En la Ciudad de México se suelen observar cruces en los costados de los caminos, ya sea en calles, avenidas o carreteras. Se trata de cruces muy parecidas a las que se encuentran en los cementerios y a veces las vemos con flores e incluso con veladoras. Es común que dichas cruces tengan grabados algún nombre y una fecha, pues es justamente parte de la finalidad que se persigue con este tipo de actos.
La idea de Michel Foucault de que vivimos en la era del espacio y la yuxtaposición es válida cuando distinguimos en un mismo espacio varias temporalidades. Es decir, el espacio urbano no sólo es lugar de personas vivas que se levantan por las mañanas al trabajo para generar un futuro. También sigue siendo lugar de quienes hace tiempo, incluso siglos, ya partieron, y que se siguen recordando pues hay una materialidad que permite esta sincronización.
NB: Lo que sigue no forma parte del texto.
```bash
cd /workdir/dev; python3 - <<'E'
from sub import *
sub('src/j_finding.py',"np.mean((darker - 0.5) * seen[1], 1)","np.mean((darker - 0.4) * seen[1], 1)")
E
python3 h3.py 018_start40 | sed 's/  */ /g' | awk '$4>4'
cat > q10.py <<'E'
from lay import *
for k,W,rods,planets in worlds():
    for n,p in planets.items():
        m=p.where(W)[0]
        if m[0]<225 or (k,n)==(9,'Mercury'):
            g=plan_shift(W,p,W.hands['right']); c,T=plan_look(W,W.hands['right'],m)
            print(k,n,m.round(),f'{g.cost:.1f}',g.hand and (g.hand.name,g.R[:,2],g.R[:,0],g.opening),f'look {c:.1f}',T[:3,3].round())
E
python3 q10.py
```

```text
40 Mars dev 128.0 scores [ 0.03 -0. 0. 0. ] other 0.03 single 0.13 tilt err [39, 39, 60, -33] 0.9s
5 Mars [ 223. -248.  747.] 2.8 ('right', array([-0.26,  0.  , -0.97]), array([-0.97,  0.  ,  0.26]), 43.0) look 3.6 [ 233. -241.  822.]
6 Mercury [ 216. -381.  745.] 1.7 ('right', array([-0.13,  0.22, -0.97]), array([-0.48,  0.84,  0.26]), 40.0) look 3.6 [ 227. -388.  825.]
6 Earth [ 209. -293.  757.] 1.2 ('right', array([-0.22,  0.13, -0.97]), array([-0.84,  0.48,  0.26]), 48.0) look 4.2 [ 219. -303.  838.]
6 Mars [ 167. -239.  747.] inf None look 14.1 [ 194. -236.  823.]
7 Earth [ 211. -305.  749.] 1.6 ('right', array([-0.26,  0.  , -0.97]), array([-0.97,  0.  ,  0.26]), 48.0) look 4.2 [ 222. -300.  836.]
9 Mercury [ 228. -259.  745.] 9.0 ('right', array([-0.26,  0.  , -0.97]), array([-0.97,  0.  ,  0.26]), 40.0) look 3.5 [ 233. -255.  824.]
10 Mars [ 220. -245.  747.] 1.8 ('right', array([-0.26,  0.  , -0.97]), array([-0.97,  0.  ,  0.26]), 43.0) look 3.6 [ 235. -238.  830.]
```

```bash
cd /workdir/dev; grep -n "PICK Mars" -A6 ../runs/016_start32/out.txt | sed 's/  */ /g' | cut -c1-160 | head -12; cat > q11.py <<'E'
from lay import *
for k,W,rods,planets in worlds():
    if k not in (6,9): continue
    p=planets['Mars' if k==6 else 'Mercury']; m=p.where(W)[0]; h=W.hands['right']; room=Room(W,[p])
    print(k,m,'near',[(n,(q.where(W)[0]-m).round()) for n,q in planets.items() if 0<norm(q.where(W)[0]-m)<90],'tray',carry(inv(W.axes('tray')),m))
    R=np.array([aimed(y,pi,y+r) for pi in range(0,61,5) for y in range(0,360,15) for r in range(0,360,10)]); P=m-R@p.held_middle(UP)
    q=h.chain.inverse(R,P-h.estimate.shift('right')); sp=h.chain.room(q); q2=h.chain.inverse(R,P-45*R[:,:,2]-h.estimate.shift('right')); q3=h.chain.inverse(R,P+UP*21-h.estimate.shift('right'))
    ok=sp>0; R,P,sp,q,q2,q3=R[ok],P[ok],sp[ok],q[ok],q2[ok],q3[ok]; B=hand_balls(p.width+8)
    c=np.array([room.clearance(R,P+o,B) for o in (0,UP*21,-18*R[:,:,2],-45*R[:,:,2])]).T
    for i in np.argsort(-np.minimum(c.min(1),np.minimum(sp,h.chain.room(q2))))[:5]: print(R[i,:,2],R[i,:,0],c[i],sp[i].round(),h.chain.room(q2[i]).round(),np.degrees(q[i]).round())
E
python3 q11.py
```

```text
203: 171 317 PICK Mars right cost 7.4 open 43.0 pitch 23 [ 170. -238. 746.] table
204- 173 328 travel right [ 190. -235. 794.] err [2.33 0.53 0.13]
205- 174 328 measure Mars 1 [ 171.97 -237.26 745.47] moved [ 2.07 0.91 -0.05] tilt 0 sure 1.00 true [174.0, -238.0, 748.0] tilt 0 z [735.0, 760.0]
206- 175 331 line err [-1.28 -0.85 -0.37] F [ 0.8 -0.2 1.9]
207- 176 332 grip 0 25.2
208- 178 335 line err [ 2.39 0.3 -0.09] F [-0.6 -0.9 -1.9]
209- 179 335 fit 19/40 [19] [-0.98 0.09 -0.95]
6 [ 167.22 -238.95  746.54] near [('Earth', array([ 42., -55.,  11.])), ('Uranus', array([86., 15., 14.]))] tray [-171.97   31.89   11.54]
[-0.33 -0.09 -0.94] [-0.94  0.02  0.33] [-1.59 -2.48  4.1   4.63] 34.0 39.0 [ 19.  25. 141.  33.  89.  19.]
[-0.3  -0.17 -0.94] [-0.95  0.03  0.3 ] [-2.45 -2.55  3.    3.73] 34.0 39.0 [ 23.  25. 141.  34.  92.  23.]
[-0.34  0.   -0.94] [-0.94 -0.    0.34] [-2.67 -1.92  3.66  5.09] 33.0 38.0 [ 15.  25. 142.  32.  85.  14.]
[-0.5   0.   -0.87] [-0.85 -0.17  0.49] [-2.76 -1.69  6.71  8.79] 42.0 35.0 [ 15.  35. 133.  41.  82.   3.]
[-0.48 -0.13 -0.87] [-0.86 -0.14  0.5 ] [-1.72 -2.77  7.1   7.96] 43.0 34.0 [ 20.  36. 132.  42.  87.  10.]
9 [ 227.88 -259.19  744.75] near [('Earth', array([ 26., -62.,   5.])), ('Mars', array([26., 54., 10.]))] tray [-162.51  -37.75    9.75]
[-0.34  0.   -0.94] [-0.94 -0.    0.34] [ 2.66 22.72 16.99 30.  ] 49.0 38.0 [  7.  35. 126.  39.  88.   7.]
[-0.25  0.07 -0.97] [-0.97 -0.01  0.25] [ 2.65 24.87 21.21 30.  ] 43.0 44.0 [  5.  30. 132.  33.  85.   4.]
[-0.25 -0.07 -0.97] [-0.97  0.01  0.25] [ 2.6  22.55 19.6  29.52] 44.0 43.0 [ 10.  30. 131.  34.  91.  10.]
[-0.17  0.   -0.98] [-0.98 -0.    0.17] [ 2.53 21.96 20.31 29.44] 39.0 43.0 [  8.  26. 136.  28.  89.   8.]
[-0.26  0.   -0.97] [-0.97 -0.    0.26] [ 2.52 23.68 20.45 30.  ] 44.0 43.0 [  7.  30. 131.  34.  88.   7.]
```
La ciudad está repleta de monumentos, placas y estatuas que desde un enfoque simbólico siguen manteniendo con vida a ciertos personajes muertos que por sus hazañas o logros se ganaron una trascendencia, al menos en la memoria colectiva. Pero cuando ya no exista un referente material que vincule el espacio de los vivos con los muertos todo será diferente. Lo más probable es que se pierdan en el olvido.
Pero la memoria histórica no es exclusiva de personas ilustres, se trata de una condición común de la humanidad. Las cruces en el espacio urbano son referentes que recuerdan que ahí culminó una vida. La mayoría de las veces en un accidente de tránsito, en choques o atropellamientos, pero también en alguna riña o un asesinato directo como un ajuste de cuentas. La intención de los familiares que colocan estas cruces es dejar una marca para que la sociedad no olvide el acontecimiento, o como una señal o advertencia.
En esta “sobremodernidad” en la que habitamos la ciudad toma distintas caras. En ocasiones me parece un cementerio olvidado, porque pocas personas renuevan las flores de estas cruces, porque la pintura que un día fue un nombre y una fecha, al pasar el tiempo y las lluvias, se disuelve, porque en ocasiones es más sencillo no olvidar que recordar y porque las veladoras se terminan apagando.
Los cuerpos de quienes pierden la vida en las calles se encuentran en otros sitios, en una pequeña caja convertidos en cenizas o bajo un montón de tierra en algún panteón. Sin embargo, siguen perteneciendo al espacio urbano en forma de símbolo, muchas veces sin nombre, pero con una cruz que nos recuerda que detrás hay una historia, aunque ya no se sepa.
Para Edmund Leach el tiempo y el espacio sagrado se encuentran en un umbral que se contrasta con una cotidianidad pagana. Quizás ese sea el destino de toda la humanidad, vivir sin significar más allá de nuestra propia existencia como seres vivos y conseguir una sacralidad justo después de haber muerto. Ser trascendentes y convertirnos en símbolo con la ayuda de un objeto, que no somos nosotros, pero que nos permitirá seguir existiendo bajo las faldas de una memoria histórica, que, a pesar de los pesares, como un río llegará siempre al mar del olvido.